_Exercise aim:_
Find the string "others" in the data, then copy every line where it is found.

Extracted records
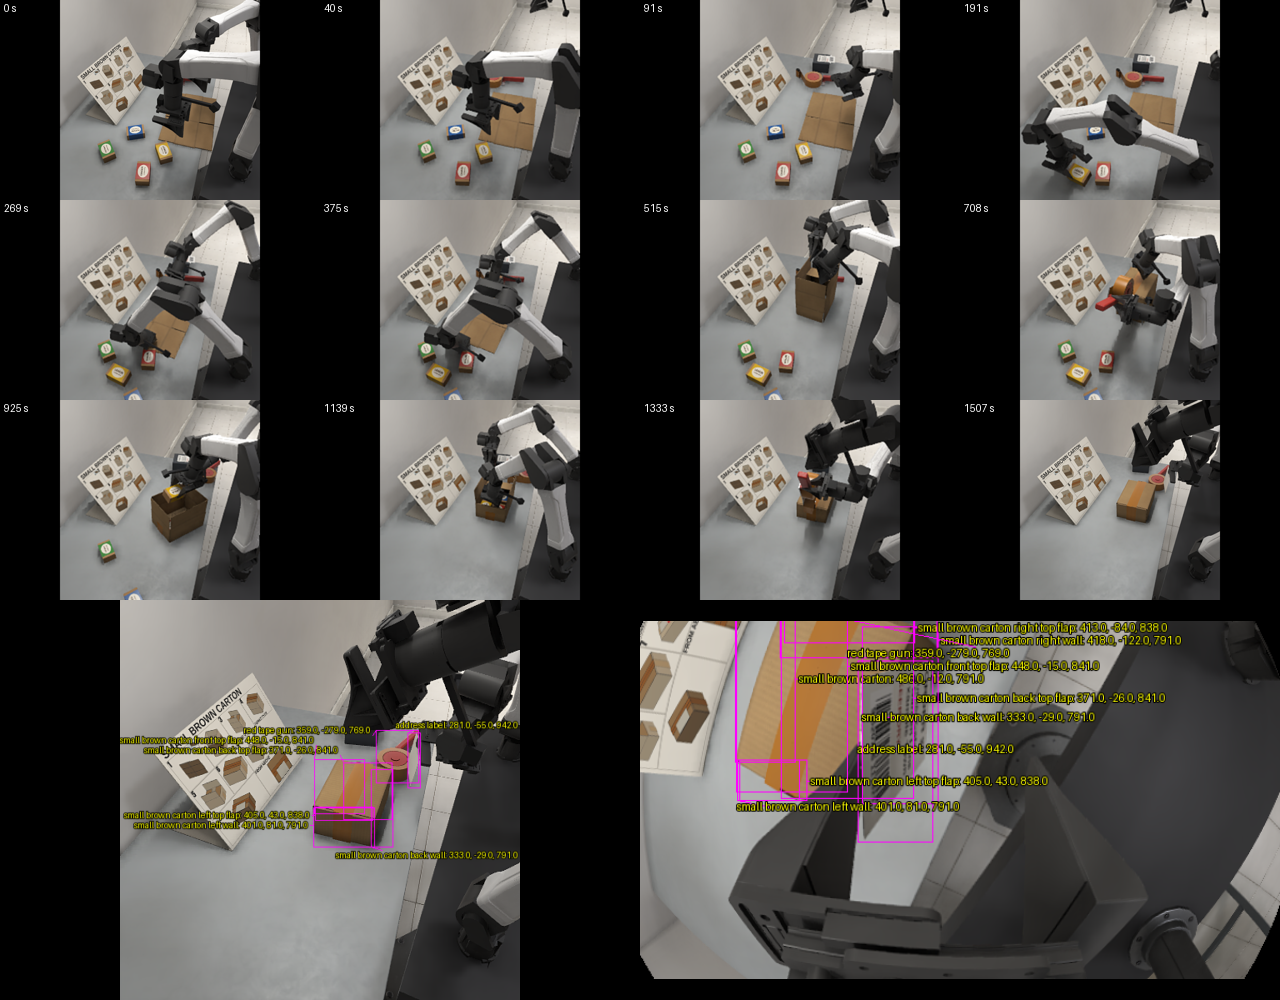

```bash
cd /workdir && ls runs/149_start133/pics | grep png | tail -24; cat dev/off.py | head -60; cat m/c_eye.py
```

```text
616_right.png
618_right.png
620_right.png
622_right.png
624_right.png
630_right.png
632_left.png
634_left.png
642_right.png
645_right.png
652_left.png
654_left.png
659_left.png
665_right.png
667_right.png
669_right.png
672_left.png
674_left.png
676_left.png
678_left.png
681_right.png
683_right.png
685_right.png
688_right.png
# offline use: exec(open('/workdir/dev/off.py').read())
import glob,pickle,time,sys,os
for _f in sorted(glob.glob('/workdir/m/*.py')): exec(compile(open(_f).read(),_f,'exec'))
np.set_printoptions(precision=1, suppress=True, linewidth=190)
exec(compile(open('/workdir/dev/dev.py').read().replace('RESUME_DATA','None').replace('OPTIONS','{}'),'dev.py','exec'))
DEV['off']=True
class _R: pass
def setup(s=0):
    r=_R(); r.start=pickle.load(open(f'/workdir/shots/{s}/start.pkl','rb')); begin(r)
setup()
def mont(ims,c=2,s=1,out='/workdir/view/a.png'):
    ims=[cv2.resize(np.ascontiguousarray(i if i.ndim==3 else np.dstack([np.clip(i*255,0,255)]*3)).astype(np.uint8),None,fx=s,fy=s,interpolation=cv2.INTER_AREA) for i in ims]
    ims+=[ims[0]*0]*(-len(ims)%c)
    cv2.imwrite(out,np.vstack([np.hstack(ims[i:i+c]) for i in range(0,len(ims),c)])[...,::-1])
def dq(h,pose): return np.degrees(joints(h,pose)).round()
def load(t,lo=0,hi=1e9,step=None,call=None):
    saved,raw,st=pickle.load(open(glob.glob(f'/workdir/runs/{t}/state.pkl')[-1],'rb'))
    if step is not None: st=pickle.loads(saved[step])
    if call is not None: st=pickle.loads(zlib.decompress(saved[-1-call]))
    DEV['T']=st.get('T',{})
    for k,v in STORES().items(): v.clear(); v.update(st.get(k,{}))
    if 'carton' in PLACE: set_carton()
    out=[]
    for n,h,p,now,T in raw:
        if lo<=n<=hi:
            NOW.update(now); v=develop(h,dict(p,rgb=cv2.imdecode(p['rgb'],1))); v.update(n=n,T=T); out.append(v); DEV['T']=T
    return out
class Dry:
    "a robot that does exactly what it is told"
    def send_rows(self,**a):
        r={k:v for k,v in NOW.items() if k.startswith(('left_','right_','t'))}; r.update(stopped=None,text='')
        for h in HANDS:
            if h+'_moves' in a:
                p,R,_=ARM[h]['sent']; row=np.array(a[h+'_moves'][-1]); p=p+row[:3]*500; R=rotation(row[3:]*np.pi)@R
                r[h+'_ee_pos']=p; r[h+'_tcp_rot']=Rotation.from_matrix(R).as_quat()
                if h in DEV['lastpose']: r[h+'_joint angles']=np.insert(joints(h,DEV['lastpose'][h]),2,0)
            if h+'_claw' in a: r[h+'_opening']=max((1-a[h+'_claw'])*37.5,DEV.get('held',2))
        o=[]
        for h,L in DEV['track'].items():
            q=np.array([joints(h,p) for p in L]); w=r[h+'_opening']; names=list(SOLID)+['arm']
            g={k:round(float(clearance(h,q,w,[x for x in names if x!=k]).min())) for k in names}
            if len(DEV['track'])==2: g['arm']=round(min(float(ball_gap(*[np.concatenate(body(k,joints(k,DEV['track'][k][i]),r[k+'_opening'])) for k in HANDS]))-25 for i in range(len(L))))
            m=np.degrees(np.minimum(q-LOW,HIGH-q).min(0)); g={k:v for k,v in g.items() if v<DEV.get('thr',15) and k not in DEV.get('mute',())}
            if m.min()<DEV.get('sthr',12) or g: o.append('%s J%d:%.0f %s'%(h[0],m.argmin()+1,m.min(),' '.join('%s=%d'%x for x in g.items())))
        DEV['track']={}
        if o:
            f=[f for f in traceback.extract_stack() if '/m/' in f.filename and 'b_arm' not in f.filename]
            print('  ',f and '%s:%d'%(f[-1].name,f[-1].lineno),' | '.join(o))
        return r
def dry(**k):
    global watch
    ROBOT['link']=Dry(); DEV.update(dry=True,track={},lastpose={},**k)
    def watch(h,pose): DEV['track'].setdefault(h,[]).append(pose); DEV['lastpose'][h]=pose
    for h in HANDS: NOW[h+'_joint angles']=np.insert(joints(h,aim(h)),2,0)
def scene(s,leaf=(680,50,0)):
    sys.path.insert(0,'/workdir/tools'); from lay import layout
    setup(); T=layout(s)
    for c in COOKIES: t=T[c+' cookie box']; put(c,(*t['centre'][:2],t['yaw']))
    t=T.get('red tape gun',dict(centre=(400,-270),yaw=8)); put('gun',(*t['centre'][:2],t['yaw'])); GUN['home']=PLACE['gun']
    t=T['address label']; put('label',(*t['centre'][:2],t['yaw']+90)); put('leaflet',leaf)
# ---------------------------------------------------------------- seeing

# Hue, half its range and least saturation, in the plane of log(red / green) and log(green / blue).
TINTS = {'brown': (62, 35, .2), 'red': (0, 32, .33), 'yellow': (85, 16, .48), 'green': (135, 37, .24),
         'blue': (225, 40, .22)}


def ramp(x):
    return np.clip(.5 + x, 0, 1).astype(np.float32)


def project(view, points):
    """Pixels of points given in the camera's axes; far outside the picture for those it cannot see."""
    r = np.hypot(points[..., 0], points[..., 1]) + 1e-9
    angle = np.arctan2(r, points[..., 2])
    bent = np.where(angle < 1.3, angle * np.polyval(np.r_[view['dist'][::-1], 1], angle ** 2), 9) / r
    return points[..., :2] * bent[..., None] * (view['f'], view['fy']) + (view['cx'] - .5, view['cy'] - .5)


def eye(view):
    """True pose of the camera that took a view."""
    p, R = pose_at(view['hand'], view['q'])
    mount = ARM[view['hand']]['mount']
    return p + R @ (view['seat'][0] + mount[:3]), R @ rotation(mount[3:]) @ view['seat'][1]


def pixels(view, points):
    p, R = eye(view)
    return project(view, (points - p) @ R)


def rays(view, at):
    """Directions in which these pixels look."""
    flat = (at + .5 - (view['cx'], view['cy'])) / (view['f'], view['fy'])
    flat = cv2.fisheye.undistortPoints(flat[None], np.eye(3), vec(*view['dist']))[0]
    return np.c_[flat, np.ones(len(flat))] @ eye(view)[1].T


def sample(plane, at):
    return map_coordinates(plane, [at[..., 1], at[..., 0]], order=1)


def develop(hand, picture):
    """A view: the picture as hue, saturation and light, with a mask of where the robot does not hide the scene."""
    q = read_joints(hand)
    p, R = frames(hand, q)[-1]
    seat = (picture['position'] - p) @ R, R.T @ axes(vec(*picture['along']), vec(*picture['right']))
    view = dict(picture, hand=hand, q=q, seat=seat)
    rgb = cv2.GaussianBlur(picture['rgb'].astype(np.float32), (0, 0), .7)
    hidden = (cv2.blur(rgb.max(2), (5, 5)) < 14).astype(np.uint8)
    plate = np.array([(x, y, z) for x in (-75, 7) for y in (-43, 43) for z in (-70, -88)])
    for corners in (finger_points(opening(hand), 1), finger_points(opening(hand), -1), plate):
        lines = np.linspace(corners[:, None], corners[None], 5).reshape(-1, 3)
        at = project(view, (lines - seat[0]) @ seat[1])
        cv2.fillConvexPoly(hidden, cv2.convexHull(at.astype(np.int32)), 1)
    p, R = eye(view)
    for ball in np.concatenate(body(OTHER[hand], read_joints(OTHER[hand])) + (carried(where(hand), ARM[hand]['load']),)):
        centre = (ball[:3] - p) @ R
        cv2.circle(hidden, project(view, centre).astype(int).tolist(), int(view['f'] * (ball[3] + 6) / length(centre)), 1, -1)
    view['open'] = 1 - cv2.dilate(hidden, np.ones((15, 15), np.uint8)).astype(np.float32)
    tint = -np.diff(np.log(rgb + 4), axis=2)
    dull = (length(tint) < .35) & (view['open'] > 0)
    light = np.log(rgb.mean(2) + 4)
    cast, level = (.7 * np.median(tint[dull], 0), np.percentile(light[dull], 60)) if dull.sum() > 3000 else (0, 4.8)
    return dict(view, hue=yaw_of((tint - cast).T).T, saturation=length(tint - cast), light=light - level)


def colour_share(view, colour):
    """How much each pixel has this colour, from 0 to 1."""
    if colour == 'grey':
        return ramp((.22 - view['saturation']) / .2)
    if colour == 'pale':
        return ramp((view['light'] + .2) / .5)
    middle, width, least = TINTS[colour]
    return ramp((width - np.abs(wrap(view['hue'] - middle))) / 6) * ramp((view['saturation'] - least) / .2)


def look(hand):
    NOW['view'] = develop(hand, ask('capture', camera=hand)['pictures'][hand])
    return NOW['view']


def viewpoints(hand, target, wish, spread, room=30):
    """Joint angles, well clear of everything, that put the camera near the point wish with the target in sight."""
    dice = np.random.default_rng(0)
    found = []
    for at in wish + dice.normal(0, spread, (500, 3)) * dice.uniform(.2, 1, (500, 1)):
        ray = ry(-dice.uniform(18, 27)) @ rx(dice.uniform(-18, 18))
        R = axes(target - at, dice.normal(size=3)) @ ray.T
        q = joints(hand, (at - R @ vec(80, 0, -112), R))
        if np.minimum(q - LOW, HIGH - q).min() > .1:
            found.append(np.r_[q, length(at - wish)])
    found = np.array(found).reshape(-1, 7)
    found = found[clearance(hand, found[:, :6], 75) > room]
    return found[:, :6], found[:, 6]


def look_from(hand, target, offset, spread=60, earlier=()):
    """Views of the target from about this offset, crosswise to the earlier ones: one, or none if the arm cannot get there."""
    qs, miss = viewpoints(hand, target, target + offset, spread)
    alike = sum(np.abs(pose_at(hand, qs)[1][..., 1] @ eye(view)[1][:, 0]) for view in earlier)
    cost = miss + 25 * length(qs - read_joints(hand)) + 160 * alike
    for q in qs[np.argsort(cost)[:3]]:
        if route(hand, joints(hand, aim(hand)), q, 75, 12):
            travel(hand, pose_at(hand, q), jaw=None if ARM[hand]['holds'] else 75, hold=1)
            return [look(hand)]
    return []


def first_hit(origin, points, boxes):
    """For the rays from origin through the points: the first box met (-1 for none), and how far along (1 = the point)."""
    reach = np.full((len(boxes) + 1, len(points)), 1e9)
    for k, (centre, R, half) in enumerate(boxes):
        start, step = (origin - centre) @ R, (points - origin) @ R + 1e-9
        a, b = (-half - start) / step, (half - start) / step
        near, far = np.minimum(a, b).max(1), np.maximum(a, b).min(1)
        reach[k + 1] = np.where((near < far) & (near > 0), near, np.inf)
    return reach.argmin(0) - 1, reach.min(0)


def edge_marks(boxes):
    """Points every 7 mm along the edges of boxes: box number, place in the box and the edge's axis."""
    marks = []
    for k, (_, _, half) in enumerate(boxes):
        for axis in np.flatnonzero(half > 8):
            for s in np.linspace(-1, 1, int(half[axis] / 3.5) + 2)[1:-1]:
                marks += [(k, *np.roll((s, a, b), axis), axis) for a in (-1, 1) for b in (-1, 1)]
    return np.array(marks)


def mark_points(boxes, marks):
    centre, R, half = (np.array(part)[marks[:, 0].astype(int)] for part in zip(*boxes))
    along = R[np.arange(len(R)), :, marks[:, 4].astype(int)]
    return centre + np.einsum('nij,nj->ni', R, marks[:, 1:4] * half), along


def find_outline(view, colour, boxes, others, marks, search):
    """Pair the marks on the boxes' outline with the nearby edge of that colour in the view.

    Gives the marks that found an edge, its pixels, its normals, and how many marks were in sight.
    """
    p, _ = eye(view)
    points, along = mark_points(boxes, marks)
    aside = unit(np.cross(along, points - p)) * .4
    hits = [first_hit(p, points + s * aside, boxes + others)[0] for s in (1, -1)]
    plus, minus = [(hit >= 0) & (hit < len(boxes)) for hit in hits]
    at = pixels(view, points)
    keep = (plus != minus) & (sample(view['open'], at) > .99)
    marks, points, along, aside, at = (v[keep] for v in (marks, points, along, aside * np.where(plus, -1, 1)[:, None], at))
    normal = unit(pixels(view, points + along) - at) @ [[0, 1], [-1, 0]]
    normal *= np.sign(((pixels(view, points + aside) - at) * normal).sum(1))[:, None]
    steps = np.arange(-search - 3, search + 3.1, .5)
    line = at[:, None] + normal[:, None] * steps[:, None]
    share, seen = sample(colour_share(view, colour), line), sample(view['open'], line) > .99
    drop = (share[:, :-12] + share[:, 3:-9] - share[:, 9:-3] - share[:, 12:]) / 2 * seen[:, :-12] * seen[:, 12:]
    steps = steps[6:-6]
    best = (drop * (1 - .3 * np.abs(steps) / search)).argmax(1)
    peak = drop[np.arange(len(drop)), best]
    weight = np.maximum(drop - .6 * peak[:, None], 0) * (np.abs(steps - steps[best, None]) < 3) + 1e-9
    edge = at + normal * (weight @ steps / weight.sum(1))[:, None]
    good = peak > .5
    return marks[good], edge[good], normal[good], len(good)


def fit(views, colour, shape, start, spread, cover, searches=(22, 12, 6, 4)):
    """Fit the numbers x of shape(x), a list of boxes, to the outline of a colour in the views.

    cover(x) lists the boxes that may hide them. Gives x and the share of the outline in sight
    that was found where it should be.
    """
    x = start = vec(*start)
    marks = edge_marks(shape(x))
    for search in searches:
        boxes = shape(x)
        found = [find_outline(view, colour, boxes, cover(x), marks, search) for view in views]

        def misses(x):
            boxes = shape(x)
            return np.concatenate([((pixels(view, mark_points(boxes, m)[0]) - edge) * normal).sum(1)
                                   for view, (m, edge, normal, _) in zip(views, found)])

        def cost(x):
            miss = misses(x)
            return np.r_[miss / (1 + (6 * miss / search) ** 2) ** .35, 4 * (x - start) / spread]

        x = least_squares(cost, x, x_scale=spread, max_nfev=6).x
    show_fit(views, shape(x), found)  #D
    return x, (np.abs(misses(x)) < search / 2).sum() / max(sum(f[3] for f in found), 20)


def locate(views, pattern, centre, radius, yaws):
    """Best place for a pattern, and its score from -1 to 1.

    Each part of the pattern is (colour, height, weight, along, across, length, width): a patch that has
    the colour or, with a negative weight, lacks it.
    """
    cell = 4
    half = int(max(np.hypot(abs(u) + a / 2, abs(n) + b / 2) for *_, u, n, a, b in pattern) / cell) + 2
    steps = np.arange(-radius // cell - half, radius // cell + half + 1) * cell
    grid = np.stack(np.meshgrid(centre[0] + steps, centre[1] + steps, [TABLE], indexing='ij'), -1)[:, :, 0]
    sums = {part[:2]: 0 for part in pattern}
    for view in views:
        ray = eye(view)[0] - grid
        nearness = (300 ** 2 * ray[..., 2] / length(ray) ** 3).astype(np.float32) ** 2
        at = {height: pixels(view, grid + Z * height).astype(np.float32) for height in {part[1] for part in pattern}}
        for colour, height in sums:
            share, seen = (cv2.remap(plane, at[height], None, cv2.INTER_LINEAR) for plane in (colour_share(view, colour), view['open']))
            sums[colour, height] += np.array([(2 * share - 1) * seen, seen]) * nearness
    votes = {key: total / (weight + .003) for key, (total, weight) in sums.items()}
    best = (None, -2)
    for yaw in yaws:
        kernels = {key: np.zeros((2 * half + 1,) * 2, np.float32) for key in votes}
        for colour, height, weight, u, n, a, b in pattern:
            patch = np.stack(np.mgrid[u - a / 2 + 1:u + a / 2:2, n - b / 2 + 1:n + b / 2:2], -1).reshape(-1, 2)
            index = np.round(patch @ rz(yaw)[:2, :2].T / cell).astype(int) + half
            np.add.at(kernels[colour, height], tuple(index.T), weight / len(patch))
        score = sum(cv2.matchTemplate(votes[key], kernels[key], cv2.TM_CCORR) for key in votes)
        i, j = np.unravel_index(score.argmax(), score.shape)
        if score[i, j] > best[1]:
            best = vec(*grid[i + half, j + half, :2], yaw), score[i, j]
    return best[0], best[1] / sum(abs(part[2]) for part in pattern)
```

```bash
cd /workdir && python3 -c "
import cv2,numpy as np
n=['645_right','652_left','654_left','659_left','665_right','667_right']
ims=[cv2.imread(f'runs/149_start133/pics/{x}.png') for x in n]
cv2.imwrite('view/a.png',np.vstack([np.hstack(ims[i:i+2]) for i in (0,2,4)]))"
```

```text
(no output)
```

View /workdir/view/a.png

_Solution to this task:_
def find_outline(view, colour, boxes, others, marks, search):
    hits = [first_hit(p, points + s * aside, boxes + others)[0] for s in (1, -1)]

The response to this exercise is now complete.